Of course, in our theoretical closed economy. As you mentioned, this is the way to look at a country’s GDP. It doesn’t add up if you throw in investments, savings and taxes, though, but I suppose you’re getting to that.
It still works if you include taxes, investment and savings. Adding a foreign sector is when it gets exciting.
If we divide our closed economy into two identical private sectors (no government just yet), when one is in deficit, the other is in surplus; that is, total spending in one exceeds total income, and total income in the other exceeds total spending by the same amount.
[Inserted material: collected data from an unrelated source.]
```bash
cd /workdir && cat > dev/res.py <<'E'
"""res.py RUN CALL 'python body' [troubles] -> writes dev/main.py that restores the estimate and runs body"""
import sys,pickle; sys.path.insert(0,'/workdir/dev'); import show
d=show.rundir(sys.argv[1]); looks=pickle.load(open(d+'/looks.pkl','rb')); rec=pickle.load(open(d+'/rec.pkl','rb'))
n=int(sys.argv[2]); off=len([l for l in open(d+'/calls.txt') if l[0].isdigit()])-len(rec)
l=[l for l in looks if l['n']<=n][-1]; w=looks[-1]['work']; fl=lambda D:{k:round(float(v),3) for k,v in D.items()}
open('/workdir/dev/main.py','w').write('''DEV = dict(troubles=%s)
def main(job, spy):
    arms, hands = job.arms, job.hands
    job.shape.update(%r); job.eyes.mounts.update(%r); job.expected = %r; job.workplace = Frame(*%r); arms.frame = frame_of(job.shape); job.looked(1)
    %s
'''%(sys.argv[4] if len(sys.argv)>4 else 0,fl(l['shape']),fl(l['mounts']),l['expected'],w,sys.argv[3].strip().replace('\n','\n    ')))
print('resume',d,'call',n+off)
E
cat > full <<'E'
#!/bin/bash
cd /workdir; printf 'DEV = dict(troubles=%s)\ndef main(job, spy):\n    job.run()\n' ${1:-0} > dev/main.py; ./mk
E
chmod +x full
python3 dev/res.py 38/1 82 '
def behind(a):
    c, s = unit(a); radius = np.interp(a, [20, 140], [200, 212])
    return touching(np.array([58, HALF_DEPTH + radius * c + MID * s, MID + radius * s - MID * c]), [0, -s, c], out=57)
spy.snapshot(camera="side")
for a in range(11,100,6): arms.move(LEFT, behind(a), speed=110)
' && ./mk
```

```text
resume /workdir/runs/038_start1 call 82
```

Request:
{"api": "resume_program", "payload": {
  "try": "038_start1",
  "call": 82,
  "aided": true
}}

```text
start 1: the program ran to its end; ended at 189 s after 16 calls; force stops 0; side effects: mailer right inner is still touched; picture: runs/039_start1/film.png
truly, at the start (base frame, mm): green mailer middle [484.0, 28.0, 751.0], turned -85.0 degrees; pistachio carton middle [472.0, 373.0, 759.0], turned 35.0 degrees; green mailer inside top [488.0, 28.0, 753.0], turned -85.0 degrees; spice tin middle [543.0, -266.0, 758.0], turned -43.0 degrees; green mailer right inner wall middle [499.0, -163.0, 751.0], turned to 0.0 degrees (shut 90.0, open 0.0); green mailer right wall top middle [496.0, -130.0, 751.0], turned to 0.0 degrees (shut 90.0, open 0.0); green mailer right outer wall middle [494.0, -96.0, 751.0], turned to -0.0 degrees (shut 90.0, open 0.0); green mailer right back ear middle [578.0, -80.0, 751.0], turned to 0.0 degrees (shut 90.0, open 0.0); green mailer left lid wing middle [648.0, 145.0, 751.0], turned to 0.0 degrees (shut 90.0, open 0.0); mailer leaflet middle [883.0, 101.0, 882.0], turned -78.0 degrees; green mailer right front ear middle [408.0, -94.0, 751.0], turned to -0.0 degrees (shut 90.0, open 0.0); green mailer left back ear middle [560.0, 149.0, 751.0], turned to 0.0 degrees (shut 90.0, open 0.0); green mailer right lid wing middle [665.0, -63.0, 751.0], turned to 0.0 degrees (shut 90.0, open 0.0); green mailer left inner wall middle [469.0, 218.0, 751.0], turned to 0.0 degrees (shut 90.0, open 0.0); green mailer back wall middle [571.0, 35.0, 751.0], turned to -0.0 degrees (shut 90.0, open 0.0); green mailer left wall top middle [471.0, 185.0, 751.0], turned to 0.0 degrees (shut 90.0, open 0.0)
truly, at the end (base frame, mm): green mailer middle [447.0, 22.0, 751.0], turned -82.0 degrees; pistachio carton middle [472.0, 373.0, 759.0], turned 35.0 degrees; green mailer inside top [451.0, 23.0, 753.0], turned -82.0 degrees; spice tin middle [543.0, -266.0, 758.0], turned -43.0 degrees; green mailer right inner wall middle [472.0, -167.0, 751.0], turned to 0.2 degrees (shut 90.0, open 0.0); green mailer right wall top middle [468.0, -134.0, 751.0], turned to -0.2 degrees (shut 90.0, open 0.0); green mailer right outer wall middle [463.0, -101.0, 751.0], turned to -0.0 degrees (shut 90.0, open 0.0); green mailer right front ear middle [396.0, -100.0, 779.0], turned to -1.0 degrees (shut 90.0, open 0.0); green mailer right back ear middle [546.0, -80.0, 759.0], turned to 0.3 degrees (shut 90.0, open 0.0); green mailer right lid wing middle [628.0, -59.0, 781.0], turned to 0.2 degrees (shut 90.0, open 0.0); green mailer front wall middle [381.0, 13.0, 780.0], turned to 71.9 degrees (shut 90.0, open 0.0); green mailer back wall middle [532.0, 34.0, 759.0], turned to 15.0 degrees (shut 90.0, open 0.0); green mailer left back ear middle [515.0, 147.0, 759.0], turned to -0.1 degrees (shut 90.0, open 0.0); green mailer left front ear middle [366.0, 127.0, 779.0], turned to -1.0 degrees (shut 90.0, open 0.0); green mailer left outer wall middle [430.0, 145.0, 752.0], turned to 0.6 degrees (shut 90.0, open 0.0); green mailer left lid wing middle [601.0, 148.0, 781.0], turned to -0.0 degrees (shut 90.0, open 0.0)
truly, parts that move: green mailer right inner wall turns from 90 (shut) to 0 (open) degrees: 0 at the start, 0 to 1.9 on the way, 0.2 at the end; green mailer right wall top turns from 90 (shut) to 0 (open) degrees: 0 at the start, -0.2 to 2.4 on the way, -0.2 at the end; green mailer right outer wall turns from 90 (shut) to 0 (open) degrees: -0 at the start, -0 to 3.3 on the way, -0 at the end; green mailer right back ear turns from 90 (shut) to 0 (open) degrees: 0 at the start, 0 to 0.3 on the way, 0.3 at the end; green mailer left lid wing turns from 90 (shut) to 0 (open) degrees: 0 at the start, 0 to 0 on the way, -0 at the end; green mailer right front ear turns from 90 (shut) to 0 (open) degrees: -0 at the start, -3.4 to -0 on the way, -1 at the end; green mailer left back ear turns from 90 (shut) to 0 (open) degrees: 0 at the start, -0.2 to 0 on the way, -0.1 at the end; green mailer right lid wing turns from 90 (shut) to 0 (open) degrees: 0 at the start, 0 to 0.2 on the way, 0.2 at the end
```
That’s just rearranging what we’ve already said. Agreed?
If people are saving, money is draining out of the economy, whereas investments/credit injects “extra” money into the economy. The equation only holds if savings are exactly the same as investments.
What happens if one sector is doing its business poorly and losing money—but not borrowing?
Nick,
Obviously, there are leakages. That’s what we’re discussing! So the question is, how can total income exceed total expenditure? Alternatively, how can total expenditure exceed total income?
Probably out of time on this for now…
Maybe just a couple more things:
So a govt surplus (T > G) implise a leakage such that total expenditure is greater than total income. Alternatively, a deficit (G > T) implies that total income is greater than total expenditure–because the government is a net addition to the economy as a whole, raising total income without raising total expenditure.
The further impliactions are obvious. And are the borne out by the empirical record? Why, yes:
1. 1817-21: In five years, the national debt was reduced by 29 percent, to $90 million. A depression began in 1819.
2. 1823-36: In 14 years, the debt was reduced by 99.7 percent, to $38,000. A depression began in 1837.
3. 1852-57: In six years, the debt was reduced by 59 percent, to $28.7 million. A depression began in 1857..
4. 1867-73: In seven years, the debt was reduced by 27 percent, to $2.2 billion. A depression began in 1873.
5. 1880-93: In 14 years, the debt was reduced by 57 percent, to $1 billion. A depression began in 1893.
6. 1920-30: In 11 years, the debt was reduced by 36 percent, to $16.2 billion. A depression began in 1929.
Oh, and add the Clinton surpluses–but it wasn’t like these were followed by any kind of crash, right?
Correlation does not imply causation!